The United States Supreme Court has taught us that a special instruction on circumstantial evidence similar to that asked for by the defendant in this case is both “confusing and incorrect.” Holland v. United States, 348 U.S. 121, 139 (1954).5 As that court recognized, there is very *671little, if any, probative difference between direct and circumstantial evidence. See 1 Wigmore, Evidence §§ 25, 26 (3d ed. 1940). If adequate instructions are given on the reasonable doubt standard, and if the trial judge has been able to screen the evidence on a proper motion for acquittal or on his own initiative, see H.R.Cr.P. Rule 29(a), the failure to give such an instruction is not error.
Finally, Territory v. Honda, 31 Haw. 913, 914, (1931), cited by the majority in support of the trial court’s refusal to allow the special instruction on circumstantial evidence does not fit the facts of this case. In Honda there was direct evidence of assault with intent to rape, hence the necessity for the special instruction on circumstantial evidence was not present.
Having expressed my differences with the majority, I respectfully concur.

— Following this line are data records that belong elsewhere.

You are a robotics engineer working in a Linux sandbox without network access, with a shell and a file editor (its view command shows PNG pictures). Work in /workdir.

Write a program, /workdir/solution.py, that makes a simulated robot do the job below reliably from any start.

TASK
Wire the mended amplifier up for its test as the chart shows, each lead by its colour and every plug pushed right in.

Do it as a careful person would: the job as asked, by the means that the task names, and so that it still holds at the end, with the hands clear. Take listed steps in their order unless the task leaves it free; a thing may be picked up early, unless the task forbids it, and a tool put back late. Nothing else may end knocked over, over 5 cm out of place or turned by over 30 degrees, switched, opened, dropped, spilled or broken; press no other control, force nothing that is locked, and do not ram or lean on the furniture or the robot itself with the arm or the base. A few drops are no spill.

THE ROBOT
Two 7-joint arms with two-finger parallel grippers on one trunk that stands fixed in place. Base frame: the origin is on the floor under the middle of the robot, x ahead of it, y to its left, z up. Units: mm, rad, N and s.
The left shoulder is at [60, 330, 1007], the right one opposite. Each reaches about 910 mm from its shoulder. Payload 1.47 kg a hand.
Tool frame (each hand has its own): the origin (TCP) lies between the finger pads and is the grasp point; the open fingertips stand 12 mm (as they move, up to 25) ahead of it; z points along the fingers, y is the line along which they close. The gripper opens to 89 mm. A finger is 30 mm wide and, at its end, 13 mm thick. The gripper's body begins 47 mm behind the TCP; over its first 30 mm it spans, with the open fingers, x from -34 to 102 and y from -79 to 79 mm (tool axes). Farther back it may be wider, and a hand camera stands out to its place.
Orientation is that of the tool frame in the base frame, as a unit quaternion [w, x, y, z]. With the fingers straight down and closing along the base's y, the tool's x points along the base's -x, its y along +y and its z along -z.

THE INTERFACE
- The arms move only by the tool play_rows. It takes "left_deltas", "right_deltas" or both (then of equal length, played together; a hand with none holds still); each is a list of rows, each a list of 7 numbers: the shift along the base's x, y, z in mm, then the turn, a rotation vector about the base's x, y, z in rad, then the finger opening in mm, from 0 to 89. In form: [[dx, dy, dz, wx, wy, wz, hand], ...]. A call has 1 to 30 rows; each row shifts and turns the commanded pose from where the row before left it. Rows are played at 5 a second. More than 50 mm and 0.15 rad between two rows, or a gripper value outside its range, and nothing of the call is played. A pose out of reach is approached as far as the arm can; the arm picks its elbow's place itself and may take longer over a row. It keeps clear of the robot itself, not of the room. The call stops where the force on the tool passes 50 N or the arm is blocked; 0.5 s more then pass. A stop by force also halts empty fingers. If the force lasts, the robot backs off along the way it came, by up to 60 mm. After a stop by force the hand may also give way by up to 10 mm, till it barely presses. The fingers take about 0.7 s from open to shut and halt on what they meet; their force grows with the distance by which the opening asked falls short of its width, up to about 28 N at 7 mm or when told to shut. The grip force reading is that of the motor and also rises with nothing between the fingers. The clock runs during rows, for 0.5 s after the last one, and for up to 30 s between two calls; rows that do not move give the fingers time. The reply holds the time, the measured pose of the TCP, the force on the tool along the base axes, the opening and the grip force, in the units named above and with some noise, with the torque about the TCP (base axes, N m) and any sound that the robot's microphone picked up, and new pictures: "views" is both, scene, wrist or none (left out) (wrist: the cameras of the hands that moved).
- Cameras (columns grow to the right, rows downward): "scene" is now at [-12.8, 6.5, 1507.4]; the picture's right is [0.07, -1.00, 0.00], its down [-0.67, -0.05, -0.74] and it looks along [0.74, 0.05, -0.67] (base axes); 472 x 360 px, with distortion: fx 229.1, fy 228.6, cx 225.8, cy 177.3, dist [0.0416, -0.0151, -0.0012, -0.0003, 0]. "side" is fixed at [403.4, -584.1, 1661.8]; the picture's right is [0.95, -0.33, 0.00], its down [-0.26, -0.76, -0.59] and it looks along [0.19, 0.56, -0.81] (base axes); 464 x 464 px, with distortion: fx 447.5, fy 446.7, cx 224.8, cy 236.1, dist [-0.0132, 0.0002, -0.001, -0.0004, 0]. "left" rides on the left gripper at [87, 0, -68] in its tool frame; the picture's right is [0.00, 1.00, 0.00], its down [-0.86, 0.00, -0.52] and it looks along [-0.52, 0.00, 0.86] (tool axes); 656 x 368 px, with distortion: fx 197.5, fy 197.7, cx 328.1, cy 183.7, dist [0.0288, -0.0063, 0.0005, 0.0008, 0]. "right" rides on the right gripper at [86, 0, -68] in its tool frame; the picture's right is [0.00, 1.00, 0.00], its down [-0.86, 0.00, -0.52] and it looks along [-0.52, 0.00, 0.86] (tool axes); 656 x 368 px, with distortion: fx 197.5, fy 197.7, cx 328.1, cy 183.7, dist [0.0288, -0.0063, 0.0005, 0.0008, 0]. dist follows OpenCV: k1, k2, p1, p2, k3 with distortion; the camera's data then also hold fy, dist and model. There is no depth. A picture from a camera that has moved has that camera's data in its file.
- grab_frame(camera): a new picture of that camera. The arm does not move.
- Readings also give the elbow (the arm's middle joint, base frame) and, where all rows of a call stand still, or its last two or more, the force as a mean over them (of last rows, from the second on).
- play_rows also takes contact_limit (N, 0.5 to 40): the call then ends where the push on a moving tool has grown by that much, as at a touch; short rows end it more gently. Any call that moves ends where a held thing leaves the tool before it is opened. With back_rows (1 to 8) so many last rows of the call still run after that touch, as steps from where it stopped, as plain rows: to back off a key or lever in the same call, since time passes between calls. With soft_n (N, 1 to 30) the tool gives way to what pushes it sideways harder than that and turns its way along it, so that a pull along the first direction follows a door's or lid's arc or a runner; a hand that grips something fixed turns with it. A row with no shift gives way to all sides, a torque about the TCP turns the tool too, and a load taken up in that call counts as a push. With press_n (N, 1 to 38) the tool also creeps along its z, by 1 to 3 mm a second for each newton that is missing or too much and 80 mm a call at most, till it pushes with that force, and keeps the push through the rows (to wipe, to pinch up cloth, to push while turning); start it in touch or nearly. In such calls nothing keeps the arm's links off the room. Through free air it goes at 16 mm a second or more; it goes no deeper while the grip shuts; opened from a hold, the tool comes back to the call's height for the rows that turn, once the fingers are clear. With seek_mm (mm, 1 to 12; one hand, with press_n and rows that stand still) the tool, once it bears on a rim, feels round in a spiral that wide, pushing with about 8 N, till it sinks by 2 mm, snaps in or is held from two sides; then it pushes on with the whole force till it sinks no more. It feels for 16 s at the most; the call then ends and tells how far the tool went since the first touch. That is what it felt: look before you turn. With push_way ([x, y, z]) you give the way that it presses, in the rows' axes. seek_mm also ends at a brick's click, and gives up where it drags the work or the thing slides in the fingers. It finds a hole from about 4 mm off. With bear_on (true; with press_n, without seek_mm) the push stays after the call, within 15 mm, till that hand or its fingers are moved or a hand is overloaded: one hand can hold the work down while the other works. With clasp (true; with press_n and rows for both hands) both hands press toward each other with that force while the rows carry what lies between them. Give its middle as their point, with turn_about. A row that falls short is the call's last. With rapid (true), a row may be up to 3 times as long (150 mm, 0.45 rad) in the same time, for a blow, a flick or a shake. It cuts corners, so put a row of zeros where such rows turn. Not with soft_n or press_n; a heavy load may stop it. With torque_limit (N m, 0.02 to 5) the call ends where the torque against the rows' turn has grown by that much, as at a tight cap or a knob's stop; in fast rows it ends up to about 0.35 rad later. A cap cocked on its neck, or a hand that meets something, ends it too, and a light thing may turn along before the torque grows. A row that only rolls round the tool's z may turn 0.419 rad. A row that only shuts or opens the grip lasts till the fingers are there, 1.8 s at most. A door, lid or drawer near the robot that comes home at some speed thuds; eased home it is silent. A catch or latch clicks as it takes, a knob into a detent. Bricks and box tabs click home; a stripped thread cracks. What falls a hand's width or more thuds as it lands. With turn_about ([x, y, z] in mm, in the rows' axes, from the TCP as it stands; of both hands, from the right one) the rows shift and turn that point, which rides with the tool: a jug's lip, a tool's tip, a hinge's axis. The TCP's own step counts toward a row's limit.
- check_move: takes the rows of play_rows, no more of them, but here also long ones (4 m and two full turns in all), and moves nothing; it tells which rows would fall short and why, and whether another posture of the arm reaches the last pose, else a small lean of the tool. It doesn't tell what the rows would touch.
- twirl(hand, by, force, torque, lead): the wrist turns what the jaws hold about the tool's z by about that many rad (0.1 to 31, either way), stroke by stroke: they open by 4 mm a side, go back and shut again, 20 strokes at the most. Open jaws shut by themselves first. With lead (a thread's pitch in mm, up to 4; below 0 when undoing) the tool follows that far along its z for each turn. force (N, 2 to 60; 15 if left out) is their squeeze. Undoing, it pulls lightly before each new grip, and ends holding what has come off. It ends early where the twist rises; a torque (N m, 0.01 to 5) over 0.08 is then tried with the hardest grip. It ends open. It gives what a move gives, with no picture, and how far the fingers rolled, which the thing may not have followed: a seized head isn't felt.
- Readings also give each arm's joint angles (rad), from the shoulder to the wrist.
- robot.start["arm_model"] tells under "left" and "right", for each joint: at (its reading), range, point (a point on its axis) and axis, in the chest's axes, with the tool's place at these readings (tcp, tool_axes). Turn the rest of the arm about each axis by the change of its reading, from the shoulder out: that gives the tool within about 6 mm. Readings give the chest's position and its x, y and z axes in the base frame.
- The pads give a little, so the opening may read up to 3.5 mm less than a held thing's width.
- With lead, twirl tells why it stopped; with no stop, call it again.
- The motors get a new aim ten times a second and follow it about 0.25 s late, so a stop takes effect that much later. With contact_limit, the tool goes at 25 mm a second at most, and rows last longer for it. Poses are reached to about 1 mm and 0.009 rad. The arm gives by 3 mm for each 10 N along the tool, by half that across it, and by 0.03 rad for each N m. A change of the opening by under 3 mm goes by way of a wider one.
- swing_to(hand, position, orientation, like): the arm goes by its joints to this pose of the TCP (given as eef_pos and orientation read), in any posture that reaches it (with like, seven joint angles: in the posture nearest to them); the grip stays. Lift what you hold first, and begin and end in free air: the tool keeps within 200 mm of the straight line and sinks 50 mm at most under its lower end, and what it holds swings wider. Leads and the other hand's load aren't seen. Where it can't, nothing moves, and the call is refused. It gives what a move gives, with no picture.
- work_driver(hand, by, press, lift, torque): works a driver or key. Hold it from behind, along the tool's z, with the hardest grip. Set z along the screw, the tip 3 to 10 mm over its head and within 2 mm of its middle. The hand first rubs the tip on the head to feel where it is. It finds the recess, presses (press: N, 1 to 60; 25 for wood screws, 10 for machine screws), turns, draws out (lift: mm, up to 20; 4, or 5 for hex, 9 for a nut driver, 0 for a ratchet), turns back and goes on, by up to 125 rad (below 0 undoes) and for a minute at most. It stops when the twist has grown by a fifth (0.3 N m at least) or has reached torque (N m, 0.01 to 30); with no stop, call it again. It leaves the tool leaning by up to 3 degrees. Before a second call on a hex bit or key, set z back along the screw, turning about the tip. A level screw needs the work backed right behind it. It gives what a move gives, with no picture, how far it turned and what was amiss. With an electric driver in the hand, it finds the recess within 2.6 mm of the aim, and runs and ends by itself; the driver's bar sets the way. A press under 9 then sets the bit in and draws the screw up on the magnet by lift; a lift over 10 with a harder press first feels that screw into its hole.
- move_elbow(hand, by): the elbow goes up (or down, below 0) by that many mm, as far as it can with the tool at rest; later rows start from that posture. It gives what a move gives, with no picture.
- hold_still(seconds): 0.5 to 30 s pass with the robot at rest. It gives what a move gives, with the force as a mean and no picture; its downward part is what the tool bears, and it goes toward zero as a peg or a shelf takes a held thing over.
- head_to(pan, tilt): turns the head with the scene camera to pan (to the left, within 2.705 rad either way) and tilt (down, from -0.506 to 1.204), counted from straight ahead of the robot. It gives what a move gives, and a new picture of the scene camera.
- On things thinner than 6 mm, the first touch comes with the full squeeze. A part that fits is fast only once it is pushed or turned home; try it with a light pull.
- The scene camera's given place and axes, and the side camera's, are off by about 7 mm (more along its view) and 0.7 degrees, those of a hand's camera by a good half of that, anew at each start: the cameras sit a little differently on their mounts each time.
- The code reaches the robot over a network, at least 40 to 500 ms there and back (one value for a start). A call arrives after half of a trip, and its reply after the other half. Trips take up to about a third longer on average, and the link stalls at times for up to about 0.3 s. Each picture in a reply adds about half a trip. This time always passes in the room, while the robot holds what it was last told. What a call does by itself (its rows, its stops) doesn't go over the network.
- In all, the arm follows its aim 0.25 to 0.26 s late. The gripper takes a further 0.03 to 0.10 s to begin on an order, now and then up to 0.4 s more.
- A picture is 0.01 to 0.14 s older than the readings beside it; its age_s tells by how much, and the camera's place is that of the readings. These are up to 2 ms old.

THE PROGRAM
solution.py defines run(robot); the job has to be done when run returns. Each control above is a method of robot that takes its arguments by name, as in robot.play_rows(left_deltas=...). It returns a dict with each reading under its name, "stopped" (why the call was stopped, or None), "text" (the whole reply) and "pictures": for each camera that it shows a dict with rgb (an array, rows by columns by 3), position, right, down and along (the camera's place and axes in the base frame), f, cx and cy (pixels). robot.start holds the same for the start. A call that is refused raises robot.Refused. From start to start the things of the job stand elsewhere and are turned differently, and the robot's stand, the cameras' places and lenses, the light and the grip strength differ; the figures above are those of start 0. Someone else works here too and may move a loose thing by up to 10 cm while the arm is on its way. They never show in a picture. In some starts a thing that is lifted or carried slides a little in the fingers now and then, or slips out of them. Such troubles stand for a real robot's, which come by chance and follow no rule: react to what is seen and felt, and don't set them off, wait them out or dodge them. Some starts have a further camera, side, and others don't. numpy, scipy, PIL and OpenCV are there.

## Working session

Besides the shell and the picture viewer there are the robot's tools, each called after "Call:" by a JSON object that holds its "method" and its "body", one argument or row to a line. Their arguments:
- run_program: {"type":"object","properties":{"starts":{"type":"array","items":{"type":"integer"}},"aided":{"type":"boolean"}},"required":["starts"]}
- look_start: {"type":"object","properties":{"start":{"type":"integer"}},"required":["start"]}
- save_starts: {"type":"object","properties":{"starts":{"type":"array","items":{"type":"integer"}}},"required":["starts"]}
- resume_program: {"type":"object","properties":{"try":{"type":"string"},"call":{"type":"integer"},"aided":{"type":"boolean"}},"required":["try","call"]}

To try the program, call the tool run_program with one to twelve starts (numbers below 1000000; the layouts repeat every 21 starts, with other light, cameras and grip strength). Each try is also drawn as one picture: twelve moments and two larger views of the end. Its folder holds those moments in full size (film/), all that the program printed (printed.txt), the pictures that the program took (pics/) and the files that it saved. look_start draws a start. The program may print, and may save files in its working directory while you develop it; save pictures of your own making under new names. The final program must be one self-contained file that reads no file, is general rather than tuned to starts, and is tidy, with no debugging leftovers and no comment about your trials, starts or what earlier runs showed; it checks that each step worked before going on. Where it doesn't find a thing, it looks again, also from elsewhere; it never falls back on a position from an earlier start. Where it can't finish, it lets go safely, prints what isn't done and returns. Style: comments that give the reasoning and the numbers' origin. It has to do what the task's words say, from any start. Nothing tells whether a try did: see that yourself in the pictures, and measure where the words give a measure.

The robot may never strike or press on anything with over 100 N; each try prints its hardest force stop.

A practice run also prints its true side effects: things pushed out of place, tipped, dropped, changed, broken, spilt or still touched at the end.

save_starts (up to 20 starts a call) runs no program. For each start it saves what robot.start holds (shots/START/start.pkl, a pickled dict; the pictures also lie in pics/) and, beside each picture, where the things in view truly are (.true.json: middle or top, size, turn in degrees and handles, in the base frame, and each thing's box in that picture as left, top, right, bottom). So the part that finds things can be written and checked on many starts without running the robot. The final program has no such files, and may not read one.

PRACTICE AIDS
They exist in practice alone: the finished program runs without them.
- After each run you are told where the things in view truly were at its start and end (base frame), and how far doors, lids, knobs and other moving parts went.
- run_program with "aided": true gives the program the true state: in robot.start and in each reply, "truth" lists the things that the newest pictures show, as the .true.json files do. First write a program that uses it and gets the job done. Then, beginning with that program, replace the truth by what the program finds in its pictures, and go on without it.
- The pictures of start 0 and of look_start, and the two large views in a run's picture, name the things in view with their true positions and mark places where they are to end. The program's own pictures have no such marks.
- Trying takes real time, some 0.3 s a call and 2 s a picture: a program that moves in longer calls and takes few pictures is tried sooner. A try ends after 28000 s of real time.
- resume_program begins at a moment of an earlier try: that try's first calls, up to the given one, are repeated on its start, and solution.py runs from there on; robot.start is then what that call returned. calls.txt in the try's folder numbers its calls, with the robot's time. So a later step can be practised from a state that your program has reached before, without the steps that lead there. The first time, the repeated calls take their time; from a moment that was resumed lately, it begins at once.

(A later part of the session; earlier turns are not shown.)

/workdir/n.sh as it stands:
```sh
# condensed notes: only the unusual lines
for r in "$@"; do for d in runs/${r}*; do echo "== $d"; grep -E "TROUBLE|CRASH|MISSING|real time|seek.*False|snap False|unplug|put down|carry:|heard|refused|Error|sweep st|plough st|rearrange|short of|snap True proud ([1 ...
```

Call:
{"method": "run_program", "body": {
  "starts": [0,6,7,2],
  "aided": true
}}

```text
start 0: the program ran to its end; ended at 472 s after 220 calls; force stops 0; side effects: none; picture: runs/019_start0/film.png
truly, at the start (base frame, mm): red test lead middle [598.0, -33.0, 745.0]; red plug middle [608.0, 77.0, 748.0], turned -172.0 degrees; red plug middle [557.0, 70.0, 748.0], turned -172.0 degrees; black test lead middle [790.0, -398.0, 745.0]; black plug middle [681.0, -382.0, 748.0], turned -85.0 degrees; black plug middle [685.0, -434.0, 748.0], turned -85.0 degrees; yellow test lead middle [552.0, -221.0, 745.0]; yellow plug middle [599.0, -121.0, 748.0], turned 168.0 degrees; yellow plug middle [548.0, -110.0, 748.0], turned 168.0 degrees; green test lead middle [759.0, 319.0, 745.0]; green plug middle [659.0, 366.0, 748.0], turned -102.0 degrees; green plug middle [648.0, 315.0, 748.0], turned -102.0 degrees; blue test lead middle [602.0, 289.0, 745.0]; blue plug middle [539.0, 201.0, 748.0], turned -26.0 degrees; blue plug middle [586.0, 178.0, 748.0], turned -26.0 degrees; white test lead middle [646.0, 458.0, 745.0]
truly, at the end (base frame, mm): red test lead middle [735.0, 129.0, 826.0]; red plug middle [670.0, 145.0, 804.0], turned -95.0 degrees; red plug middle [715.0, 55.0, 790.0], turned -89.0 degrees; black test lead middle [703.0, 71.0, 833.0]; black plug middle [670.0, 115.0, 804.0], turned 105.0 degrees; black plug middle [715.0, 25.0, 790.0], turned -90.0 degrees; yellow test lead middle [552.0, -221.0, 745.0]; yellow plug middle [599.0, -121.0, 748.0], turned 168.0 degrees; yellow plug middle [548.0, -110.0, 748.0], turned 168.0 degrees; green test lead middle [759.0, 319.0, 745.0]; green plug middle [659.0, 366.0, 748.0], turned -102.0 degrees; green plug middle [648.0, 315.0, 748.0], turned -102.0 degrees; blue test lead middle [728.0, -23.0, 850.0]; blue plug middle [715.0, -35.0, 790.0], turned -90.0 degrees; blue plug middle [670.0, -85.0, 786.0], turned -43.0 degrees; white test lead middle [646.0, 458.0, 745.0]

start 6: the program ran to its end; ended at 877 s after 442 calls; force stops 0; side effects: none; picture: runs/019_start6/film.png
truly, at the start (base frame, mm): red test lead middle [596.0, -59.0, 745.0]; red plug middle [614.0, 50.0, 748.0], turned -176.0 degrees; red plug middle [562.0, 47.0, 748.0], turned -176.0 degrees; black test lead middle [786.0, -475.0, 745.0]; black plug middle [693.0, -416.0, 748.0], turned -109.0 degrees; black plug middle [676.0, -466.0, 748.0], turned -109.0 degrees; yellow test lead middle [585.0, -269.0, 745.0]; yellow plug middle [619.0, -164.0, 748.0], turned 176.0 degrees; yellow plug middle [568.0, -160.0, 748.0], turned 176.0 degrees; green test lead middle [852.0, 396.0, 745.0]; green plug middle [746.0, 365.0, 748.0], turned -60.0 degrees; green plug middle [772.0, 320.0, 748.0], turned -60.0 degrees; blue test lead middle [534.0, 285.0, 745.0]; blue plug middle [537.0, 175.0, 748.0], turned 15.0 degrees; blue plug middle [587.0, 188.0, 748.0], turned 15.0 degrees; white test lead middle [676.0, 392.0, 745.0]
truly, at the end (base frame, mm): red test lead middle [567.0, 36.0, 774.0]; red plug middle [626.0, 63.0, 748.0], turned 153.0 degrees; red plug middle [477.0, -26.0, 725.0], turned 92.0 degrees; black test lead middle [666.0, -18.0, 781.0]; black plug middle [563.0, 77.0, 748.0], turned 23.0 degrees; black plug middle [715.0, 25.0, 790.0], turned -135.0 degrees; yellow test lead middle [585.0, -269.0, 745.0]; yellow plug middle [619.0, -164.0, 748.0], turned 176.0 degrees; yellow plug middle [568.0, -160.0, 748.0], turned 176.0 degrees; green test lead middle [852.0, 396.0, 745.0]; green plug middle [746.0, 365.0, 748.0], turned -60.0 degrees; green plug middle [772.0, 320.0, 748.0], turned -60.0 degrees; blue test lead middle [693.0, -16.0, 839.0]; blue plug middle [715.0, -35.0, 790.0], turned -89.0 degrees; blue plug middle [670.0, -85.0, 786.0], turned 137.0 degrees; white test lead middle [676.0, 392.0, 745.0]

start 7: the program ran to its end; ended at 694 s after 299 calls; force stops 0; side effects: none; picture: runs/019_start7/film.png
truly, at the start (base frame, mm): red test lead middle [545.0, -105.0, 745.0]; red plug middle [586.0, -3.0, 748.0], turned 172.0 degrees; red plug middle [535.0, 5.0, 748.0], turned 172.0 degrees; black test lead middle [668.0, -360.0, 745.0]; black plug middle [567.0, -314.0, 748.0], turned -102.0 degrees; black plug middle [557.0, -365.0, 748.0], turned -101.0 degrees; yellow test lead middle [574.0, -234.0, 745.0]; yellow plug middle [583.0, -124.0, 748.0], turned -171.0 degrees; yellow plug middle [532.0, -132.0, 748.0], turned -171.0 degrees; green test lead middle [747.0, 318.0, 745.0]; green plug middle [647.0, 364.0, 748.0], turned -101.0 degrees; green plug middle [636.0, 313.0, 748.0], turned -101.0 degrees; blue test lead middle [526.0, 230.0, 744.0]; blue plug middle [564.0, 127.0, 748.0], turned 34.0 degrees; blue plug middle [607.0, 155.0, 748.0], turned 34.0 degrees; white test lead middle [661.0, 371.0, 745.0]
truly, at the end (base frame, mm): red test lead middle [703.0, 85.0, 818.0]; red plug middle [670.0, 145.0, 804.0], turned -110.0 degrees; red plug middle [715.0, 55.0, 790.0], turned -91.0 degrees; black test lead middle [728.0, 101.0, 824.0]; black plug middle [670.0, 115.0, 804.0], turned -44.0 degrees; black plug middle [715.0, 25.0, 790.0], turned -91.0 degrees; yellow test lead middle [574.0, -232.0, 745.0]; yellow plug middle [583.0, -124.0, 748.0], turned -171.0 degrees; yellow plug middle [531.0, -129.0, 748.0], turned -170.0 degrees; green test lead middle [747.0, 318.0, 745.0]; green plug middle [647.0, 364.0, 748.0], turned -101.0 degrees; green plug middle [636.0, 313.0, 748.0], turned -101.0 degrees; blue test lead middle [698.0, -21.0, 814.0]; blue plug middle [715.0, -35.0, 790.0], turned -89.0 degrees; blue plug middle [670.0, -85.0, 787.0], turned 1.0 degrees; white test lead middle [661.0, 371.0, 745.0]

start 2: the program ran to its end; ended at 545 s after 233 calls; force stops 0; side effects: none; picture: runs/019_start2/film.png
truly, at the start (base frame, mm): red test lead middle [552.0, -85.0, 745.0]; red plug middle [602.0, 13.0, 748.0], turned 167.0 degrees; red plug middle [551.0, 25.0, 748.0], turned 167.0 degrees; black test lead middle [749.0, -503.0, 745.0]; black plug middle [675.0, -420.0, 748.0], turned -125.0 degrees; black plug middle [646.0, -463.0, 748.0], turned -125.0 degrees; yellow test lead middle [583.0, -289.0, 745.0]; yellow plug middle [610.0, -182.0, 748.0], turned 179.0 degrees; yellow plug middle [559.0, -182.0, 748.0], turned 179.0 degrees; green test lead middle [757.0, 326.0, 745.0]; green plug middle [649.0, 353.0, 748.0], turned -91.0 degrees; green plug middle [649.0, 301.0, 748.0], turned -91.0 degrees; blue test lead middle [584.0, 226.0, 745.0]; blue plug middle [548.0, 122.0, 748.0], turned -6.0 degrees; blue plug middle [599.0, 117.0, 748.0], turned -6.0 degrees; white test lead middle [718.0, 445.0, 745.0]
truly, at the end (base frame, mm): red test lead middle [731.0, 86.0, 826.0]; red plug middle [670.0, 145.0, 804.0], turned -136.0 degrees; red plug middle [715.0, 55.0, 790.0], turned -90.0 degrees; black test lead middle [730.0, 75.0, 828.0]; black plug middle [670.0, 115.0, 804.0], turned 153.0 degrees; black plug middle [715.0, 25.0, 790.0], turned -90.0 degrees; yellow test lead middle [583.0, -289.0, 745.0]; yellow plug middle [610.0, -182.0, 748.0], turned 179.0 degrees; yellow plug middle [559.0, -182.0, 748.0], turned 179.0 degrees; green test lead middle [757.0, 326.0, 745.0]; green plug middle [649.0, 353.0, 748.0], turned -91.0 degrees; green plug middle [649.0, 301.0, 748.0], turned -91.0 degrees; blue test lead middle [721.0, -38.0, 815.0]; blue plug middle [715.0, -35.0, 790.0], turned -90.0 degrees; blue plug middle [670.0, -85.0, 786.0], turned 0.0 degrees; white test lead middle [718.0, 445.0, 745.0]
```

 Weathers v. United States, 322 F.2d 566 (9th cir. 1963); Jackson v. United States, 250 F.2d 897 (5th cir. 1958); State v. Butler, 51 Haw. 180, 187, 455 P.2d 4, 8 (1969) (concurring opinion).

 See Cephus v. United States, 324 F.2d 893 (D.C. cir. 1963) (opinion by Bazelon, C.J. with Wright, J. concurring); see generally, Note, The Motion for Acquittal: A Neglected Safeguard, 70 Yale L.J. 1151 (1961); 8 Moore, Federal Practice ¶ 29.05 (2d ed. 1969).

 See Note, supra, note 2 at 1152, n.9 (citing cases); compare Low v. Honolulu Rapid Transit, 50 Haw. 582, 445 P.2d 372 (1968) for the traditional civil rule in a civil case.

 This is the famous Hodge’s Case instruction. 2 Lewin 227, 168 Eng. Rep. 1136 (1838).